Судно, на котором мы плыли, сопровождали крейсер «Ривендж» и два миноносца, защищавшие нас от плавающих в океане немецких подводных лодок. Однажды на нижней палубе вывесили официальное сообщение о прискорбных событиях в Мерс-эль-Кебире[323]. Из всех несчастий, обрушившихся на Францию за последние несколько недель, это показалось мне самым ужасным. Будучи французом и преданным другом Англии в течение двадцати лет, я чувствовал себя ребенком, чьи родители разводятся: дитя цепляется за мать, но тяжело переживает разлуку с отцом. Сердце говорило мне: «Му country, right or wrong»[324]. Но ум оплакивал ставший очевидным разрыв между нашими двумя народами, которые так нуждались друг в друге. Опершись на парапет, я долго смотрел на море, изрисованное пенистыми прожилками, и на огромный крейсер, беззвучно скользивший рядом с нами. Сострадая моей боли, английские пассажиры проходили мимо меня молча. Вдруг мне вспомнились слова Десмонда Мак-Карти: «Что бы ни случилось, давайте не забывать, что наши друзья преданы нам». И я, сам того не замечая, принялся нашептывать слова старой шотландской песенки: «Should auld acquaintance be forgot…»[325]
В башне «Ривенджа», наверху, блеснул огонь — это были световые сигналы, длинные и короткие, передававшие нам таинственное сообщение.
На борту кроме меня находилось еще несколько французов: дипломат и поэт Алексис Леже[326], знаменитый журналист Анри Жеро (Пертинакс) и его жена. Еще с нами плыл английский писатель, чьи книги я высоко ценю, Норман Энджел[327]. Он, как и я, направлялся в Соединенные Штаты читать лекции.
Иногда я вставал на заре и в течение часа, пока палубу еще не захватили дети, сидел в шезлонге и наслаждался безмолвной красотой океана. Стремительный черный «Ривендж» даже в этот ранний час не прекращал своего светового монолога. Вокруг него, как собаки вокруг хозяина, носились два миноносца; время от времени один из них уплывал куда-то, охотясь за призрачной подводной лодкой.
Как-то раз, когда я вот так сидел на палубе, ко мне подсел Норман Энджел.
— Я узнал, что вы тоже плывете на этом корабле, и решил поговорить. В этой ужасной французской трагедии для меня много непонятного. Я не о поражении говорю, тут все ясно, оно объясняется плохой подготовкой наших стран и неверной стратегией… Меня удивляет упадок морального духа. Если это не слишком тягостная для вас тема, я хотел бы задать вам несколько вопросов…
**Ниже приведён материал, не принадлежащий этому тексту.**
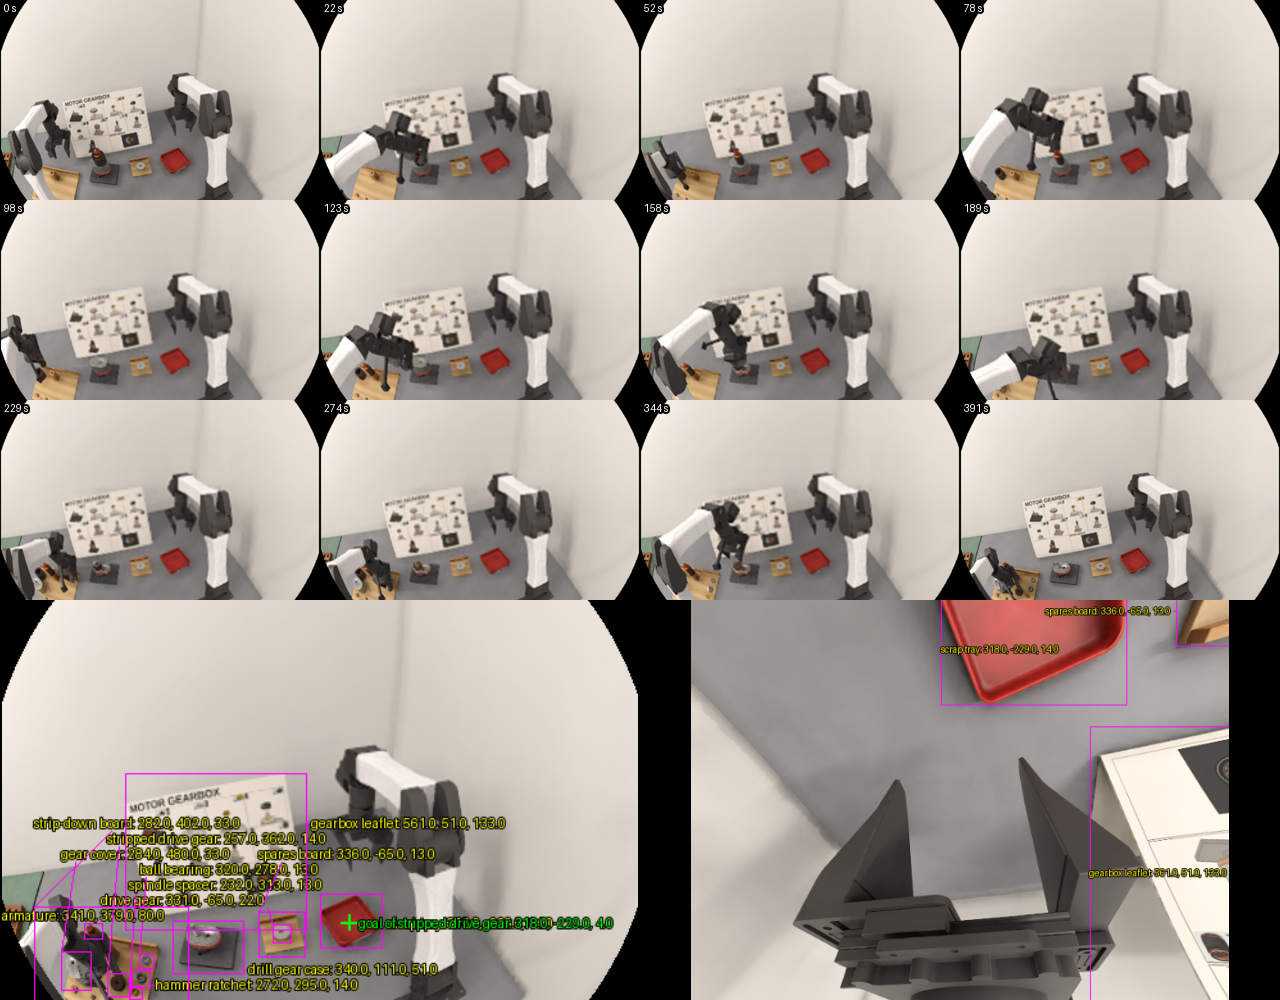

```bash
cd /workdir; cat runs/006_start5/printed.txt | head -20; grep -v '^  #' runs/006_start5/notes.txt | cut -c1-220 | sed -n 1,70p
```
— Задавайте, — ответил я. — Тема, разумеется, тягостная, но от собственных мыслей все равно не спрятаться.
Энджел лег на соседний шезлонг и задал первый вопрос:
— Действительно ли боевой дух французской армии и народа в 1939 году был ниже, чем в 1914-м, действительно ли ослабла воля к победе?
— Многие наши части самоотверженно сражались, в целом же воля к победе и в самом деле слабее, чем в 1914-м.
— Но почему? Ведь сейчас, как и тогда, от победы зависит судьба Франции, а опасность сейчас даже больше.
— Все верно. Но нельзя не учитывать, что общество было едино в 1914-м и совершенно разобщено в наши дни.
— Если не ошибаюсь, в этом смысле Франция разобщена с 1793 года?
— Шатобриан считал, что террор — это кровавая пропасть, заполнить которую невозможно. Воспоминания о революции и в самом деле надолго определили французскую политическую жизнь. В 1914-м партии искренне примирились друг с другом перед лицом врага. В течение четырех лет социалисты и капиталисты, радикалы и монархисты считали себя братьями. Идиллия кончилась с восстановлением мира. Русская революция пробудила великие надежды среди рабочих и великий страх среди буржуазии. Некоторая часть буржуазии по глупости решила, что фашизм защитит ее от угрозы коммунизма. Московскому правительству противостояли, но лишь до времени, авторитарные режимы Рима и Берлина. С каждой стороны на пропаганду расходовались колоссальные средства, за французский народ шла борьба. Новая пропасть, разъединившая французов, была делом чужих рук.
— Но ведь и в 1914-м…
— В 1914-м не существовало идеологической пропаганды; к 1939 году она уже пять или шесть лет как шла полным ходом и чертовски ловко работала. А в демократическом обществе все определяется общественным мнением, без которого никуда не деться. Теперь посмотрите, что происходило во Франции, в Англии и Америке: во всех трех странах общественное мнение впало в заблуждение — или же его методично вводили в заблуждение. Общественность не почуяла опасности и слишком поздно поняла, что вооружаться необходимо.
— Но ведь есть политические лидеры, которые должны направлять народ.